Optimized sideband cooling with initial system correlations in non-Markovian regime

TL;DR

This paper investigates how initial system correlations can be exploited to optimize sideband cooling in a non-Markovian optomechanical system, leading to faster and more effective phonon reduction.

Contribution

It introduces a novel approach to enhance sideband cooling by incorporating initial correlations and Q-modulation, achieving rapid ground state cooling in non-Markovian regimes.

Findings

Initial correlations significantly reduce phonon number.

Beam-splitter correlations accelerate cooling rate.

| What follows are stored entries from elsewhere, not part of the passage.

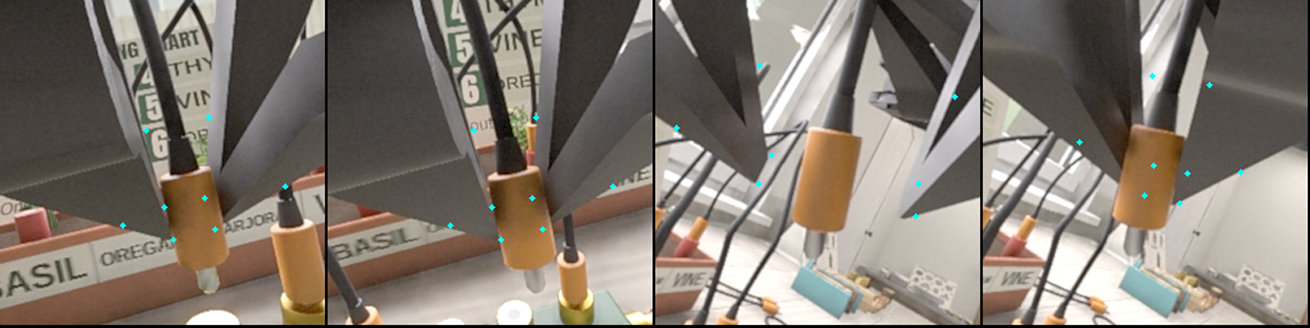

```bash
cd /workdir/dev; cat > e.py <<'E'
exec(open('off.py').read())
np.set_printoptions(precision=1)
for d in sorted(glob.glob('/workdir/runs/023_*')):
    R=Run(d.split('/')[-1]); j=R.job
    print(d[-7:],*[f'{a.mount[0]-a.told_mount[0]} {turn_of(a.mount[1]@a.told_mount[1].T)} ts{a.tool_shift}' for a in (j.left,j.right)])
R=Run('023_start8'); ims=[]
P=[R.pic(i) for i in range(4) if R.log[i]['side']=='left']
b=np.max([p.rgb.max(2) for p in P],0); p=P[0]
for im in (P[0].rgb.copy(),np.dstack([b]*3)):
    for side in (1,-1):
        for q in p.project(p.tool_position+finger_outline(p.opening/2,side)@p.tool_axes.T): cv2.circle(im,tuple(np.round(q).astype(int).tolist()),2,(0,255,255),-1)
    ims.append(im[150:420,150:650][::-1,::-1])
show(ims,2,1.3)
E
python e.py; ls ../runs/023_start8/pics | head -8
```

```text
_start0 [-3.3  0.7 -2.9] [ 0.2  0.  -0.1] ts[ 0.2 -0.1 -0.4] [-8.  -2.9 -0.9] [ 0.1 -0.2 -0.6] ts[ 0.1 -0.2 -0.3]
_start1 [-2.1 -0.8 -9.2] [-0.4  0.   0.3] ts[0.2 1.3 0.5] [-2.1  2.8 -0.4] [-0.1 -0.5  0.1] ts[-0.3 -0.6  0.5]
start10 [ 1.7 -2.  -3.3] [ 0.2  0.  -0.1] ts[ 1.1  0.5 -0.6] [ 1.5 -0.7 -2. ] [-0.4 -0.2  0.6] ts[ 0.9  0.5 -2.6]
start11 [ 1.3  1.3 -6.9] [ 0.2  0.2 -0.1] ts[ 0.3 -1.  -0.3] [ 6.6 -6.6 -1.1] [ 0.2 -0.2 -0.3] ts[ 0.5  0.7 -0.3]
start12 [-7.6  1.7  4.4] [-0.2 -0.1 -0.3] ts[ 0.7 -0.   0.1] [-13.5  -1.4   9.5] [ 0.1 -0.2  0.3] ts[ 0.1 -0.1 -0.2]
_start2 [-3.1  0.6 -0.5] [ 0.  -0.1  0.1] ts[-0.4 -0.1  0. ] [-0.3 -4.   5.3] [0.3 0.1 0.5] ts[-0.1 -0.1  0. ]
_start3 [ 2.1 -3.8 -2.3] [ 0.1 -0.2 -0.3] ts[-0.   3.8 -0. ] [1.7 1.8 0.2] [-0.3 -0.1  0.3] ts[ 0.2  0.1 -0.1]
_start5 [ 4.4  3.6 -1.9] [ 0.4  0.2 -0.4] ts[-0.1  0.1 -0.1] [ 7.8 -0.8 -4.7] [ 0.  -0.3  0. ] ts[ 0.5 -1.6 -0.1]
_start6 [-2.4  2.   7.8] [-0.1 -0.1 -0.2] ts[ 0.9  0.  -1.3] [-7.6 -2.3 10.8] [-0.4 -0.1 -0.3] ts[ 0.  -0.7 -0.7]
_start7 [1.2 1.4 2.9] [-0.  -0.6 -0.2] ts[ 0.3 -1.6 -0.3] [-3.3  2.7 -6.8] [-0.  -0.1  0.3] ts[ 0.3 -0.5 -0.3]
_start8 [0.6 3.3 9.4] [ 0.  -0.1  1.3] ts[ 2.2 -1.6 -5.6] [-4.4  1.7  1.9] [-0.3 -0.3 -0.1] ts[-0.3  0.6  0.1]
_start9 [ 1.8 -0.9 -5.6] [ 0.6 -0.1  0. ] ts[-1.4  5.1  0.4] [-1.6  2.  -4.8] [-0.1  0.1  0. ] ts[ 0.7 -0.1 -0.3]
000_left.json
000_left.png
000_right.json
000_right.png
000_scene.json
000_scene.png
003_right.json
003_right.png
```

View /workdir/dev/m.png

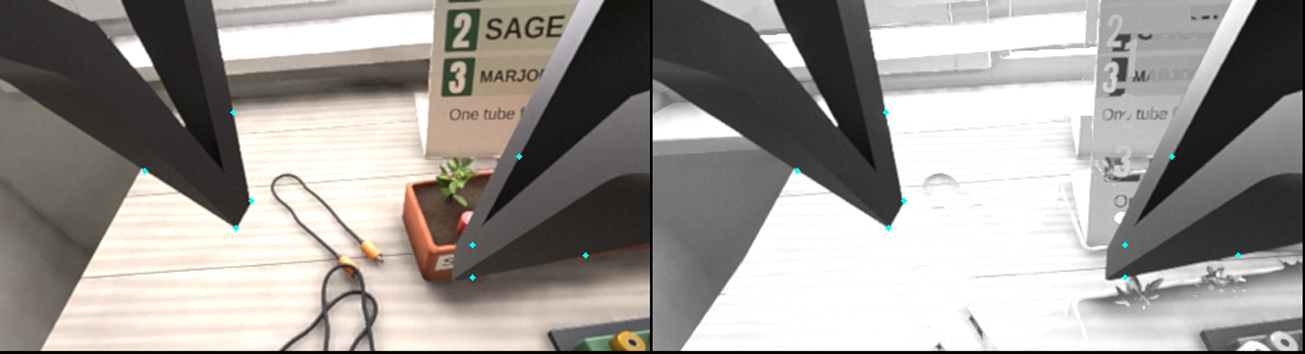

Optimized protocol achieves rapid, stable ground state.

Abstract

An optimized sideband cooling in the presence of initial system correlations is investigated for a standard optomechanical system coupled to a general mechanical non-Markovian reservoir. We study the evolution of phonon number by incorporating the effects of initial correlations into the time-dependent coefficients in the Heisenberg equation. We introduce the concept of cooling rate and define an average phonon reduction function to describe the sideband cooling effect in non-Markovian regime. Our results show that the instantaneous phonon number can be significantly reduced by introducing either the parametric-amplification type or the beam-splitter type initial correlations. In addition, the ground state cooling rate can be accelerated by enhancing the initial correlation of beam-splitter type. By optimizing the initial state of the system and utilizing Q-modulation technology, a stable mechanical ground state can be obtained in a very short time. Our optimized cooling protocol provides an appealing platform for phonon manipulation and quantum information processing in solid-state systems.